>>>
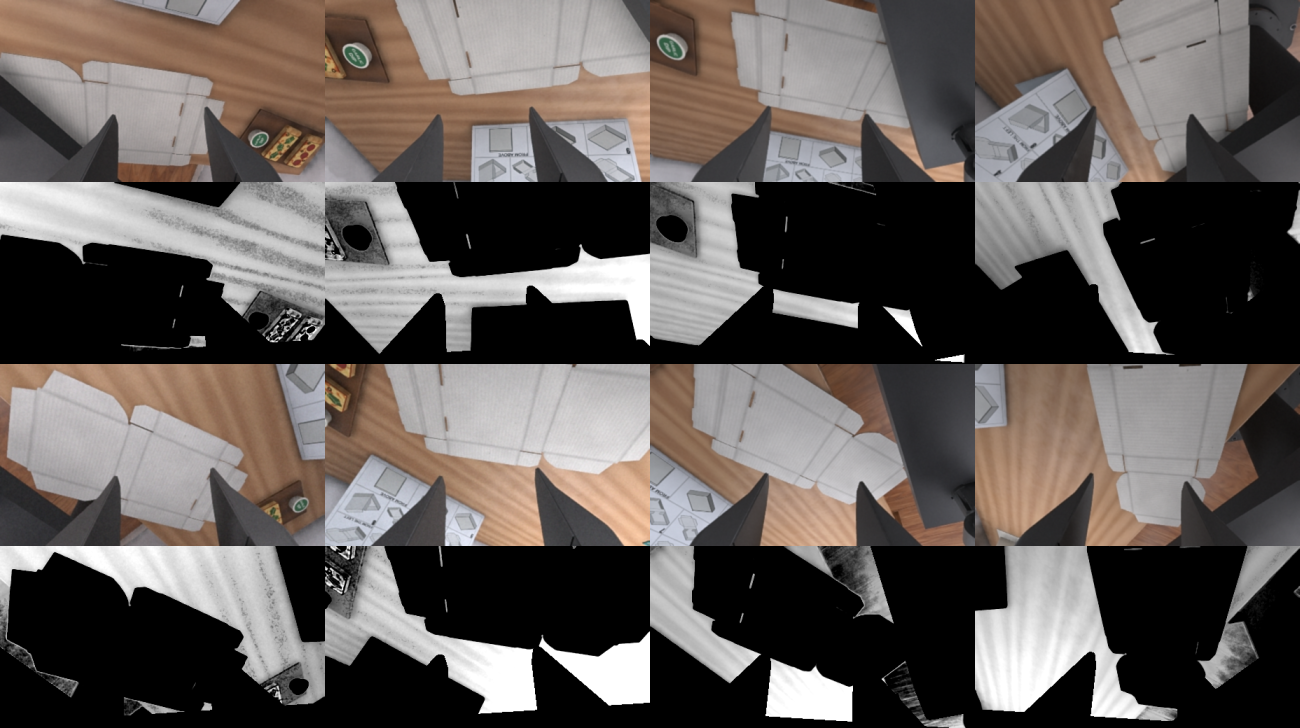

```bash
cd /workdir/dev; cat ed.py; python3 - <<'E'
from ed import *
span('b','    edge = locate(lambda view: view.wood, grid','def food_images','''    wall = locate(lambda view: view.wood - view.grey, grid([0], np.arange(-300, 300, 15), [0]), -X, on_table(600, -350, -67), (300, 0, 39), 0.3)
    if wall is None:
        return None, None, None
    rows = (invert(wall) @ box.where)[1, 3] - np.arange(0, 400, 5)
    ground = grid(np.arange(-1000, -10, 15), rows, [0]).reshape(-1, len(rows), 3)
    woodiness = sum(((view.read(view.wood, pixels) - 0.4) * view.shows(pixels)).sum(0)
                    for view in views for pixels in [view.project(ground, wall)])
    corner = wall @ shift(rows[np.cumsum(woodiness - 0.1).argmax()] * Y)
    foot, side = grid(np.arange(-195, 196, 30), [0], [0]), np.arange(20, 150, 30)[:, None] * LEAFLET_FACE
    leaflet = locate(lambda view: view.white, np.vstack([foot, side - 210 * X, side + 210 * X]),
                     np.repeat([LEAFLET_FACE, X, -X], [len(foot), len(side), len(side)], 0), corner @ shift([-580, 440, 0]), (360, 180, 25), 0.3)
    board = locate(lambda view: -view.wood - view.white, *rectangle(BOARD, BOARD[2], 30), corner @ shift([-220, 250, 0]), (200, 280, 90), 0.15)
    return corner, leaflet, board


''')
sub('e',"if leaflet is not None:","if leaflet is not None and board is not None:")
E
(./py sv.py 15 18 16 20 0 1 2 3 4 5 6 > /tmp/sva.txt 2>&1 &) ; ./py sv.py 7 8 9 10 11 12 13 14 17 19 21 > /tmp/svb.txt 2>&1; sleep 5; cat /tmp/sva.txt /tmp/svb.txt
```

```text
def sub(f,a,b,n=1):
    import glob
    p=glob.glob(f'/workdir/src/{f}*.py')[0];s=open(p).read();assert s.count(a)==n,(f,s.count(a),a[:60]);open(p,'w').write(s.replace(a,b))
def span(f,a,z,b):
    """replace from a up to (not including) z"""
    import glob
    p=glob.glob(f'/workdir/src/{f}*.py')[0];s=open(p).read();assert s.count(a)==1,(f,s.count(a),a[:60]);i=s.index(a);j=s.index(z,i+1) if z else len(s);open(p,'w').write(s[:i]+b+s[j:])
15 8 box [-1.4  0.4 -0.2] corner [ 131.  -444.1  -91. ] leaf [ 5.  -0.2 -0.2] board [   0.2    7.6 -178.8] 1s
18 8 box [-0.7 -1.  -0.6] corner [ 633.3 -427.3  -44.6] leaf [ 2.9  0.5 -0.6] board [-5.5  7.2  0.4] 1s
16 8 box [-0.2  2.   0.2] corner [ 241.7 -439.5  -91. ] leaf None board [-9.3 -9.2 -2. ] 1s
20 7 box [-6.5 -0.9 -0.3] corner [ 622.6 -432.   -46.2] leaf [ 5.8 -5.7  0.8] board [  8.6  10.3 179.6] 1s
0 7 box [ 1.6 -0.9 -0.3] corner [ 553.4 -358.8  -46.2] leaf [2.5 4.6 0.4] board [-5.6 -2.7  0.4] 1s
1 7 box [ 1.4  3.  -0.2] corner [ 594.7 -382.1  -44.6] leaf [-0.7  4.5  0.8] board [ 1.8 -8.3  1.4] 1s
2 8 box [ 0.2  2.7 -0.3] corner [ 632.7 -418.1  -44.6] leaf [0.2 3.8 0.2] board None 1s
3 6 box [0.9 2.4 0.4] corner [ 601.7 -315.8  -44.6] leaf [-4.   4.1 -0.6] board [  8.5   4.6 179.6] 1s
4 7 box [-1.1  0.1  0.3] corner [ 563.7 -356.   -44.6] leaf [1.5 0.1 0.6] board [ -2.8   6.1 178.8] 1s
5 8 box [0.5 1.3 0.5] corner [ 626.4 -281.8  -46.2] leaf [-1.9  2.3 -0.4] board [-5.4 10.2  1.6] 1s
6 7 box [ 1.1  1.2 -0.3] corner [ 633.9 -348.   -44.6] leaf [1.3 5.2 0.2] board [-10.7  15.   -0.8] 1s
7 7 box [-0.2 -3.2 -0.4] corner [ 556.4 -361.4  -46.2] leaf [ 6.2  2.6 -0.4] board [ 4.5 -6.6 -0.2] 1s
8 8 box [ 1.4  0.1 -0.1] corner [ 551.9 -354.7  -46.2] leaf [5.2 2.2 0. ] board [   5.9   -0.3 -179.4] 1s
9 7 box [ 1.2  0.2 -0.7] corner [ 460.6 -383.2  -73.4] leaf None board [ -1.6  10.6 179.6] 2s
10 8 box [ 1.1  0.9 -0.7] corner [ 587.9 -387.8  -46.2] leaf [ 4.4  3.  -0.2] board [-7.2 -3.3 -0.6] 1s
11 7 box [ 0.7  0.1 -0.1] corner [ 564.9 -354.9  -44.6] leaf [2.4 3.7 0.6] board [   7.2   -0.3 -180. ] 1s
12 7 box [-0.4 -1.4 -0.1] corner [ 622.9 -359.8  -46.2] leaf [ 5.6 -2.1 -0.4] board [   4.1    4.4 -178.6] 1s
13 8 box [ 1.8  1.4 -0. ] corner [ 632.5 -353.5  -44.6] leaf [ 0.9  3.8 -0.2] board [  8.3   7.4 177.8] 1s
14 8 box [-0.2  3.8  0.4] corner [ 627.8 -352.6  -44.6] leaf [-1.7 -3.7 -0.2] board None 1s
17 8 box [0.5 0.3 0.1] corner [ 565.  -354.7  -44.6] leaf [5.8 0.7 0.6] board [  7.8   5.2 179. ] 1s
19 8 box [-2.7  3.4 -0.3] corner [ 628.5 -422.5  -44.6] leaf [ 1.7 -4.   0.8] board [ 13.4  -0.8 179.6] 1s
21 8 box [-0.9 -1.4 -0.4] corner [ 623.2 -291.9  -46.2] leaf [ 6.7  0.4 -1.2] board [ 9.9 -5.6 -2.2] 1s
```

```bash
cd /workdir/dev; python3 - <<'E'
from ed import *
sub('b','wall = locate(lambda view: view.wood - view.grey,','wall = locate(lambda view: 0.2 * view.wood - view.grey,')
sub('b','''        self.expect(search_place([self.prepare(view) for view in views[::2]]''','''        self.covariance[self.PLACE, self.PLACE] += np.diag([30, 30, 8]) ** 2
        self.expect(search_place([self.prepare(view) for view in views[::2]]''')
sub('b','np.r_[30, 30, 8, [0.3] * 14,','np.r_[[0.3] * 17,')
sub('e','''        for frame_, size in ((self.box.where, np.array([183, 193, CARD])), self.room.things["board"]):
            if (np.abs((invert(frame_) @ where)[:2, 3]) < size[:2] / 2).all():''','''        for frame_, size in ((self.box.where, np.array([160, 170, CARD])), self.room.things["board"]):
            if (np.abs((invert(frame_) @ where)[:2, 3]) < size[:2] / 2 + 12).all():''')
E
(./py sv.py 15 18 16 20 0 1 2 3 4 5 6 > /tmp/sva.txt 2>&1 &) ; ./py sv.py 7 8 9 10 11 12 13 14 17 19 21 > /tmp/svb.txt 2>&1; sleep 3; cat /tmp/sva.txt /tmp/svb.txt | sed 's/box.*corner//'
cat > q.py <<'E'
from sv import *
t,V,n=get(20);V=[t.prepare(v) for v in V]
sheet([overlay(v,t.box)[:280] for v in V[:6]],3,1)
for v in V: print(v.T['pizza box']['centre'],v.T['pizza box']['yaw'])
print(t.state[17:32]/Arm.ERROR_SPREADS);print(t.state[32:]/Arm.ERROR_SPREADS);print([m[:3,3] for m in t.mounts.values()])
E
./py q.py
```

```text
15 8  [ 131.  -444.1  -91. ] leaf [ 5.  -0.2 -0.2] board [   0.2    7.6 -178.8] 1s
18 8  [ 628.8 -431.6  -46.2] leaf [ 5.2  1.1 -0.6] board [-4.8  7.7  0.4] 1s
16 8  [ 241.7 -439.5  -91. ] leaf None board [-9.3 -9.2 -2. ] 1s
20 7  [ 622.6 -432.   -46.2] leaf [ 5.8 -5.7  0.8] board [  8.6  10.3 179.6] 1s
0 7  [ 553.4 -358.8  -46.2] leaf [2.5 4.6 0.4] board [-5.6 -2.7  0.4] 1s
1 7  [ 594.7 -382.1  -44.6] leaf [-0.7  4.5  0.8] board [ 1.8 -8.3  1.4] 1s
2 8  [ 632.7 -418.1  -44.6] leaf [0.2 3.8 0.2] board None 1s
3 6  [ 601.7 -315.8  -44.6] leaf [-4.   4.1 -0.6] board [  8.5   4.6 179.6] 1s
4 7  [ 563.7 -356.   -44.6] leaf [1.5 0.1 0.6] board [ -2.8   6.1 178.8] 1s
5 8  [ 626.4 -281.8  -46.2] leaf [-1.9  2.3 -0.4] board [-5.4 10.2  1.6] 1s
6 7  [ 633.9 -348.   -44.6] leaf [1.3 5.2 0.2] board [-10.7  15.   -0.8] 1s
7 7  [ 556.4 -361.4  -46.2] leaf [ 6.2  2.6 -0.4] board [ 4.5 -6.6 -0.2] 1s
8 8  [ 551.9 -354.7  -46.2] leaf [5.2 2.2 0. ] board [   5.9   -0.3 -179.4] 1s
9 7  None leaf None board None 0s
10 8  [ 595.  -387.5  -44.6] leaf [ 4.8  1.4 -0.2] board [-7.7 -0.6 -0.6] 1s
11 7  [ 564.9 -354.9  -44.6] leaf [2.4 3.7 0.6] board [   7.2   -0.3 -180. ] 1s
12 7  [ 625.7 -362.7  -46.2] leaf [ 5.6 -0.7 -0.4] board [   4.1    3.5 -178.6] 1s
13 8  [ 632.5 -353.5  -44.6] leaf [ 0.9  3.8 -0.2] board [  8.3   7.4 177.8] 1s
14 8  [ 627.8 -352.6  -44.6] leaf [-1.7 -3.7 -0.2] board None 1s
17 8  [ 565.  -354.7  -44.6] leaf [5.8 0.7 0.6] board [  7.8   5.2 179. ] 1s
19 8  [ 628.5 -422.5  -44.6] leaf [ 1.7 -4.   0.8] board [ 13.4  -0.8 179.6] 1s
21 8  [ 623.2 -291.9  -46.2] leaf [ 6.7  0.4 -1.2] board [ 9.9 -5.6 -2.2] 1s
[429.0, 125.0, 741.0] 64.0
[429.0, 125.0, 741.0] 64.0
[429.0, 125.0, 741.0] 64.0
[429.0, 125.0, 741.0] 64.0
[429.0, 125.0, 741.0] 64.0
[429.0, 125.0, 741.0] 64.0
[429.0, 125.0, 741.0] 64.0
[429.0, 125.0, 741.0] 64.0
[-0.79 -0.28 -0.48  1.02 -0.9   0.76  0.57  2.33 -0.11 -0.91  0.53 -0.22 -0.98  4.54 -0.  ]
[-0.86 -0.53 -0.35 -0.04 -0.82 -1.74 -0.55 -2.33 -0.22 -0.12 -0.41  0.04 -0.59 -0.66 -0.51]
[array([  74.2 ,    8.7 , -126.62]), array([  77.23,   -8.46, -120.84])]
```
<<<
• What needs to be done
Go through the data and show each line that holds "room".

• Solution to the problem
sub('e','''        for frame_, size in ((self.box.where, np.array([183, 193, CARD])), self.room.things["board"]):
            if (np.abs((invert(frame_) @ where)[:2, 3]) < size[:2] / 2).all():''','''        for frame_, size in ((self.box.where, np.array([160, 170, CARD])), self.room.things["board"]):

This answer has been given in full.